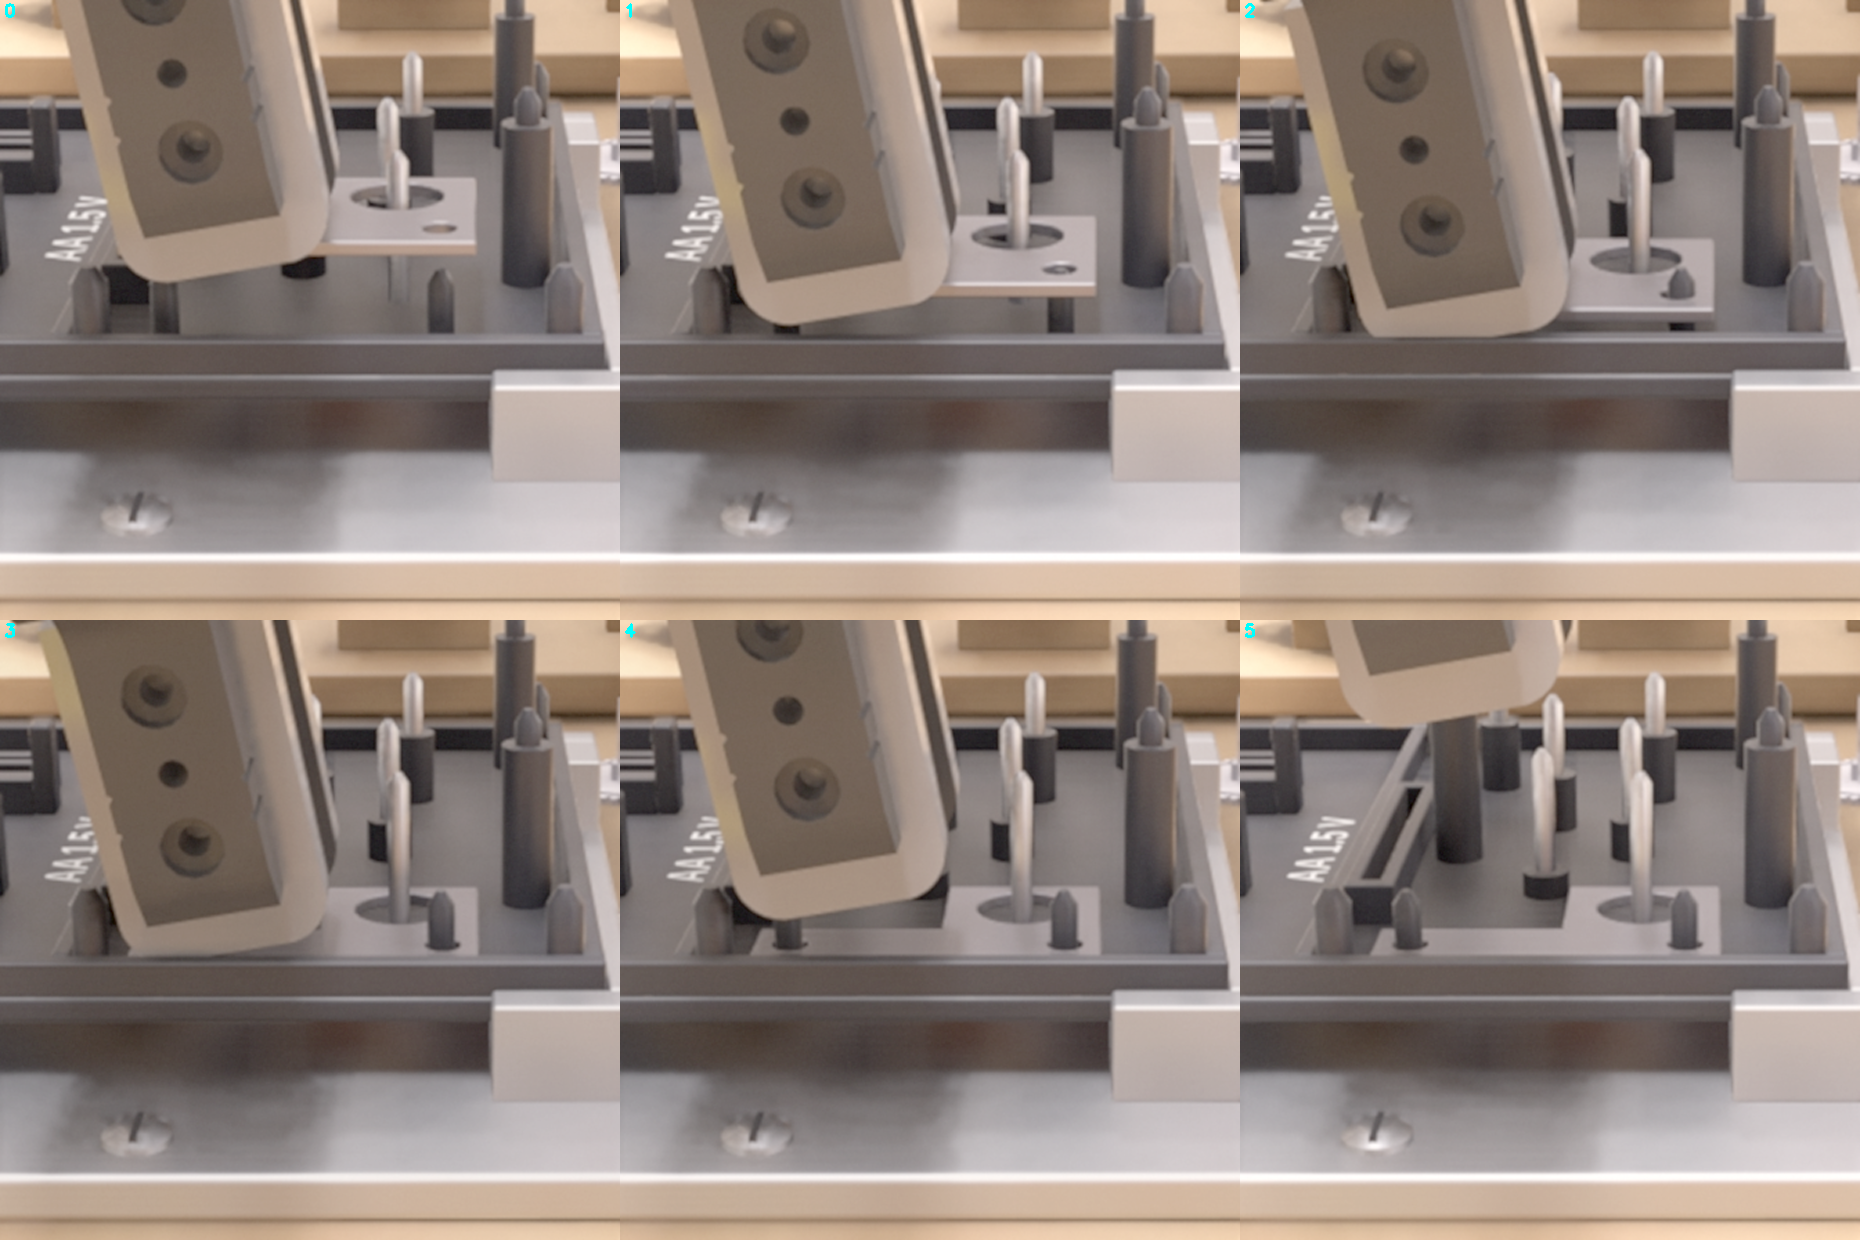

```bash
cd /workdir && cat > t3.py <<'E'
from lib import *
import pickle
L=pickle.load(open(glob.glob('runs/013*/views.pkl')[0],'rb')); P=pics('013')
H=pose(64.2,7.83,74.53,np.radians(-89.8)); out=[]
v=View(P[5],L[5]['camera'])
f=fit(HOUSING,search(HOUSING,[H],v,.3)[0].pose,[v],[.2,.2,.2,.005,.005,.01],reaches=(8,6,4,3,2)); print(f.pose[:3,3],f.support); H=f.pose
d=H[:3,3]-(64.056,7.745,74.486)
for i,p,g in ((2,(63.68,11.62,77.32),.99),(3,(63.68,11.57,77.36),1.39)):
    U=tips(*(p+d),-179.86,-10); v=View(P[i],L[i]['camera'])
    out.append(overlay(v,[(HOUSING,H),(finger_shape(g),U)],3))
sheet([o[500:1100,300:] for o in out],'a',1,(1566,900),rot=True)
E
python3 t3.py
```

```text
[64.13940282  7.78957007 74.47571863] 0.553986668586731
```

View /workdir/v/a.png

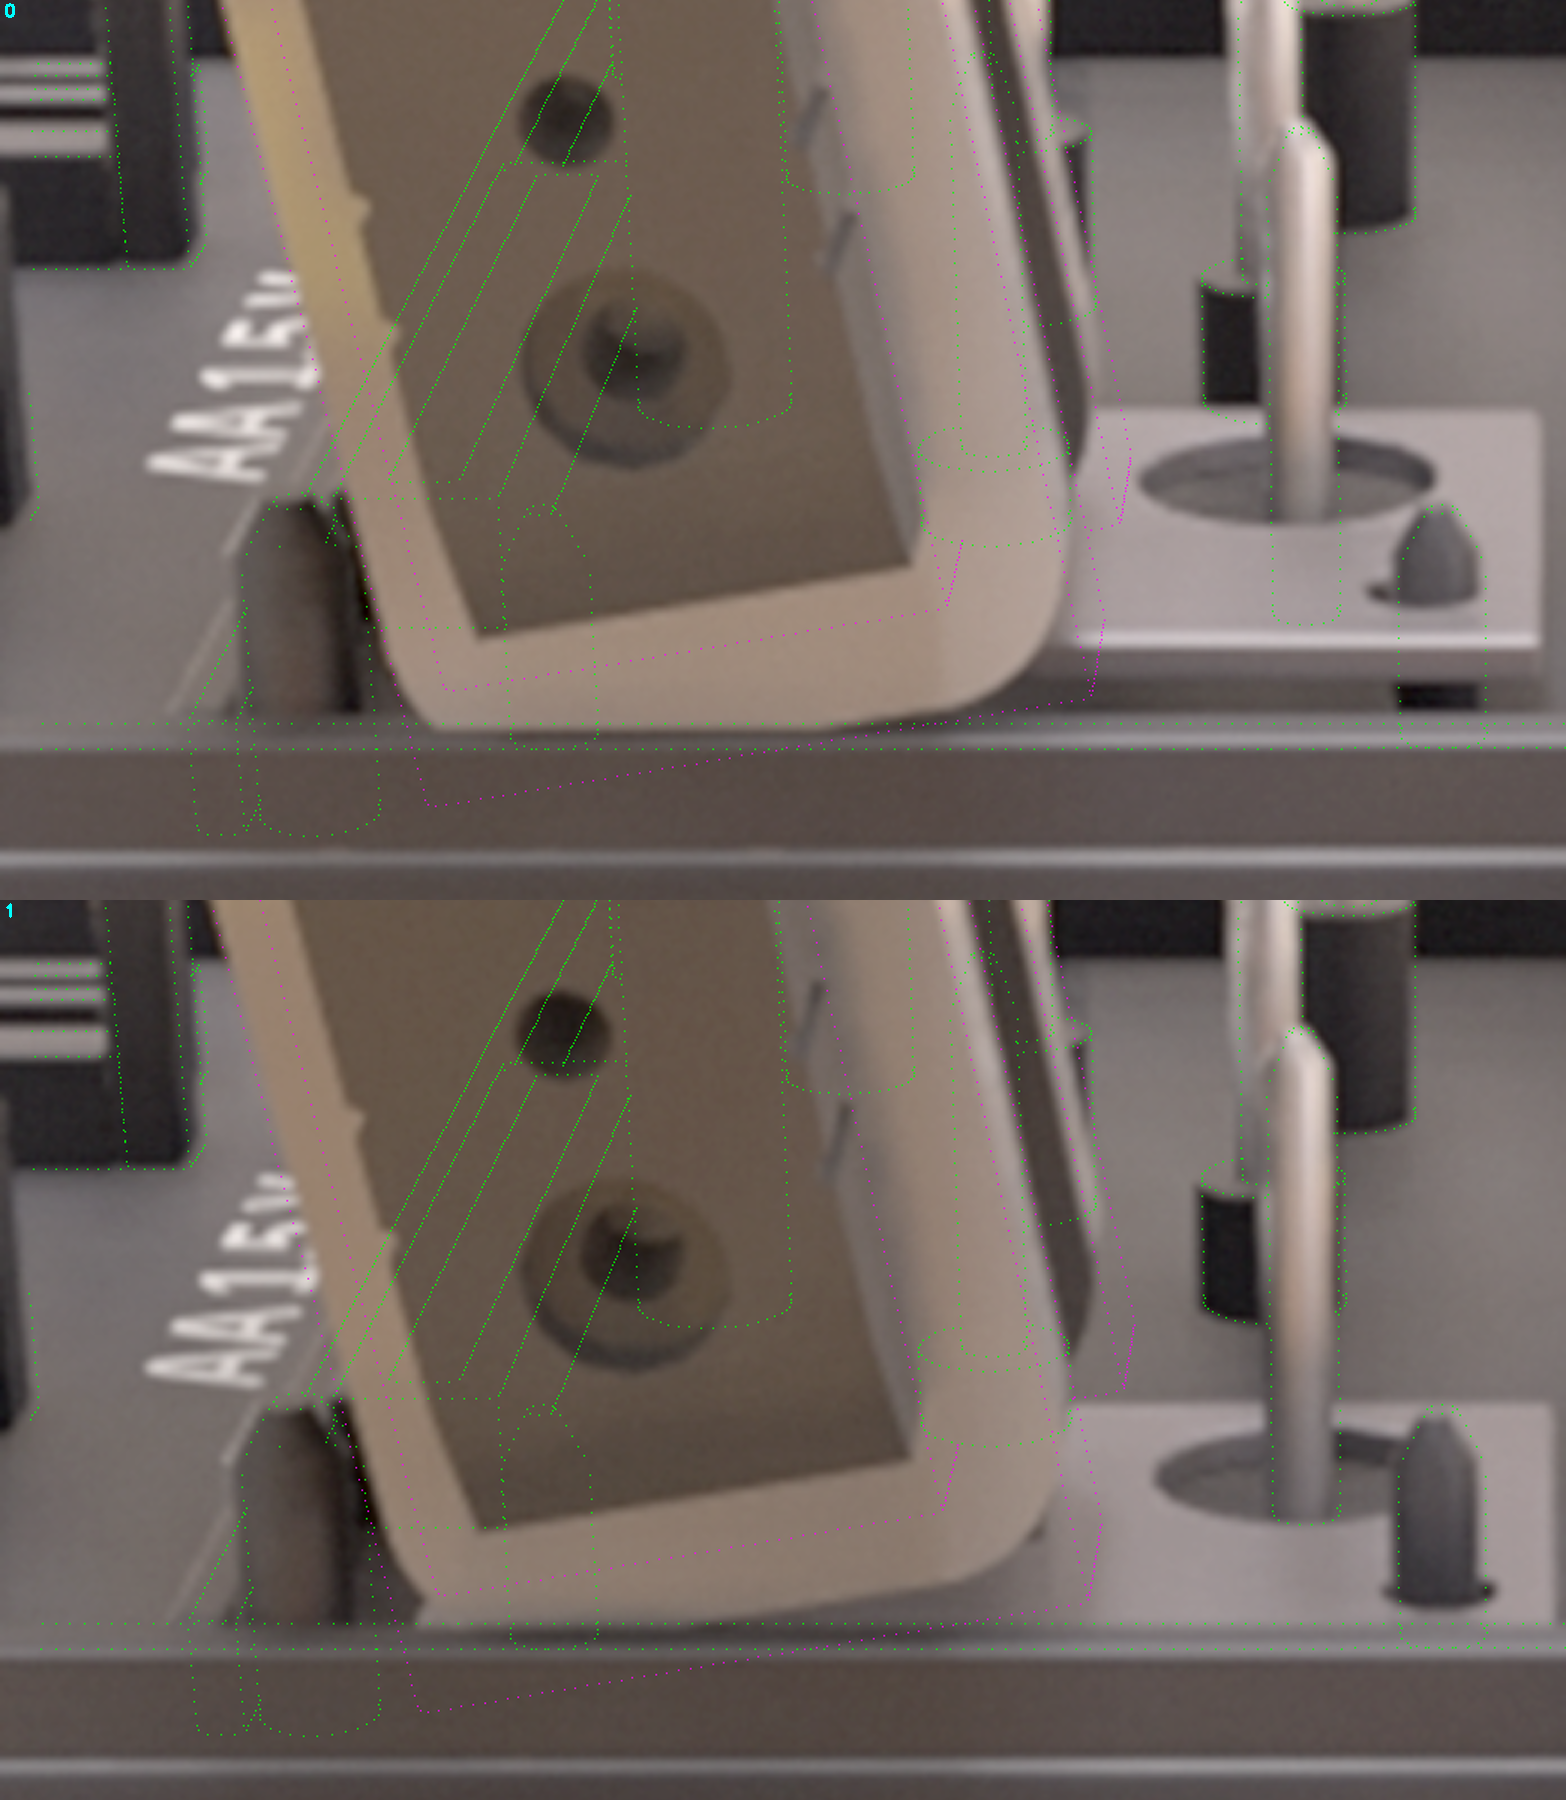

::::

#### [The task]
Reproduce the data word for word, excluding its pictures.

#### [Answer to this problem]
```bash
cd /workdir && cat > t3.py <<'E'
from lib import *
import pickle
L=pickle.load(open(glob.glob('runs/013*/views.pkl')[0],'rb')); P=pics('013')
H=pose(64.2,7.83,74.53,np.radians(-89.8)); out=[]
v=View(P[5],L[5]['camera'])
f=fit(HOUSING,search(HOUSING,[H],v,.3)[0].pose,[v],[.2,.2,.2,.005,.005,.01],reaches=(8,6,4,3,2)); print(f.pose[:3,3],f.support); H=f.pose
d=H[:3,3]-(64.056,7.745,74.486)
for i,p,g in ((2,(63.68,11.62,77.32),.99),(3,(63.68,11.57,77.36),1.39)):
    U=tips(*(p+d),-179.86,-10); v=View(P[i],L[i]['camera'])
    out.append(overlay(v,[(HOUSING,H),(finger_shape(g),U)],3))
sheet([o[500:1100,300:] for o in out],'a',1,(1566,900),rot=True)
E
python3 t3.py
```

```text
[64.13940282  7.78957007 74.47571863] 0.553986668586731
```

View /workdir/v/a.png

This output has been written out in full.